Мимо этого магазинчика Виктория проходила множество раз. Выведенное на витрине название всегда казалось ей до глупости претенциозным. В конце концов, по-английски оно означало всего лишь «южная лавка». Магазинчик был изысканным и дорогим, за стеклом лежали итальянские рубашки, галстуки, свитера кричащих расцветок, довольно безвкусные, по мнению Виктории. Внутрь она не заходила ни разу.
– Я купил его лет пять назад. Решил, что нужно хоть чем-то заняться. – По губам Бордена скользнула улыбка, он будто бы извинялся. – Удивительно, как гладко все прошло. Никогда не думал, что придется стать торговцем на Беверли-Хиллз. Но во всяком случае, теперь у меня есть работа.
У дома, где жила Виктория, машина остановилась. Дождь так и не кончился, но Борден предупредительно выскочил первым, раскрыл с противоположной стороны дверцу автомобиля. Когда Виктория ступила на тротуар, он отослал водителя, сказав, что предпочтет прогуляться.

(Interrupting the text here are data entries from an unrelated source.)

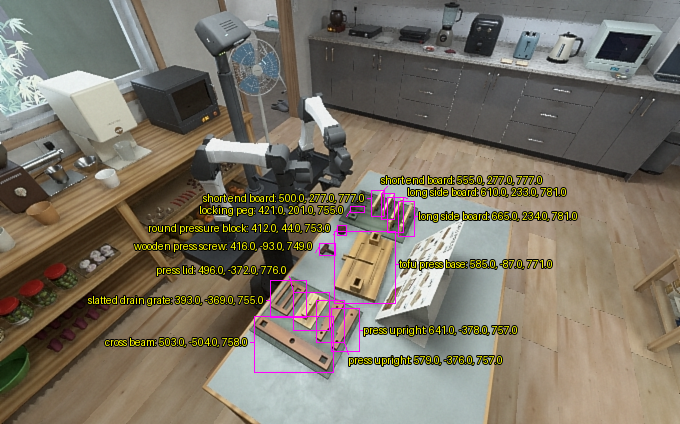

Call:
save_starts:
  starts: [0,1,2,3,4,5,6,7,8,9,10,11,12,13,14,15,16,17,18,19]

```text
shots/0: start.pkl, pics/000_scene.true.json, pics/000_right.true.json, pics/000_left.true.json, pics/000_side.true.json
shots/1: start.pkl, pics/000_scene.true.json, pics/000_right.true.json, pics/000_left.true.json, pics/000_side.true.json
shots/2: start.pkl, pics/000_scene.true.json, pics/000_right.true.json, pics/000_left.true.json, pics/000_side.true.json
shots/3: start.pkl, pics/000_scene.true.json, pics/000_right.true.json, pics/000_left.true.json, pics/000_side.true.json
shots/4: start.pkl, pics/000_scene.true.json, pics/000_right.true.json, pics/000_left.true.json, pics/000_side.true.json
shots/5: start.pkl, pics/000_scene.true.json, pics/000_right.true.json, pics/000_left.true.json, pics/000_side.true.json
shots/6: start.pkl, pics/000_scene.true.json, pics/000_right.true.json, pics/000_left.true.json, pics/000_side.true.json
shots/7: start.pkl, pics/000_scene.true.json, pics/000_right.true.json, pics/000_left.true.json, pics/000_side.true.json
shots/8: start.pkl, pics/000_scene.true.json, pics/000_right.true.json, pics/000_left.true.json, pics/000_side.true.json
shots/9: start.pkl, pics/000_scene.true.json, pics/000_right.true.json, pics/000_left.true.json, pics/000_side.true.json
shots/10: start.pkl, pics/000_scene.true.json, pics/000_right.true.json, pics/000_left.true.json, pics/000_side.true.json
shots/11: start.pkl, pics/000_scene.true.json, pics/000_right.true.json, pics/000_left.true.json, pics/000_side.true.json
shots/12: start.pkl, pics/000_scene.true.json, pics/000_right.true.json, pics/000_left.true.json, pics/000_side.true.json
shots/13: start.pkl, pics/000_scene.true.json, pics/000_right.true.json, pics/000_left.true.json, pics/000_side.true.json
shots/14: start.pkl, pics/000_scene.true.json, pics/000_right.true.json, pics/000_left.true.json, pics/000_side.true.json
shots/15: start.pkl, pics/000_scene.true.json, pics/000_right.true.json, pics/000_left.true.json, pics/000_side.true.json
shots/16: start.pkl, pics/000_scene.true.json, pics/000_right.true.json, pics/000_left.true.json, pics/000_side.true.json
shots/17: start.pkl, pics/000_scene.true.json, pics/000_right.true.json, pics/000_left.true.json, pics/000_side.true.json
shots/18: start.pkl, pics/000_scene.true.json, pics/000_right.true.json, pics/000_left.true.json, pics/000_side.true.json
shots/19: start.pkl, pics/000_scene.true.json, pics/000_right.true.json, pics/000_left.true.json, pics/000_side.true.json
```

– Ты считаешь, одиночество сейчас тебе не противопоказано? Я бы с удовольствием зашел и…
– Спасибо, нет.
– Понимаешь, – его голосу не хватало уверенности, – мне казалось, я должен проводить тебя. Сколько времени мы были вместе, втроем…
– С твоей стороны это было очень любезно, Борден.
– Должен сделать тебе одно признание. – Он оглянулся по сторонам, опасаясь, по-видимому, чужих ушей. – Ведь я видел тебя, Вики, в тот день. Ты улыбнулась, а я отвернул голову. Потом я чувствовал себя дураком и не мог избавиться от чувства вины, но…
– В какой день? – спросила Виктория, потянув на себя входную дверь.
– Не помнишь? – В устремленном на нее взгляде Бордена сквозило недоверие.
– В какой день, Борден? – повторила вопрос Виктория уже на пороге.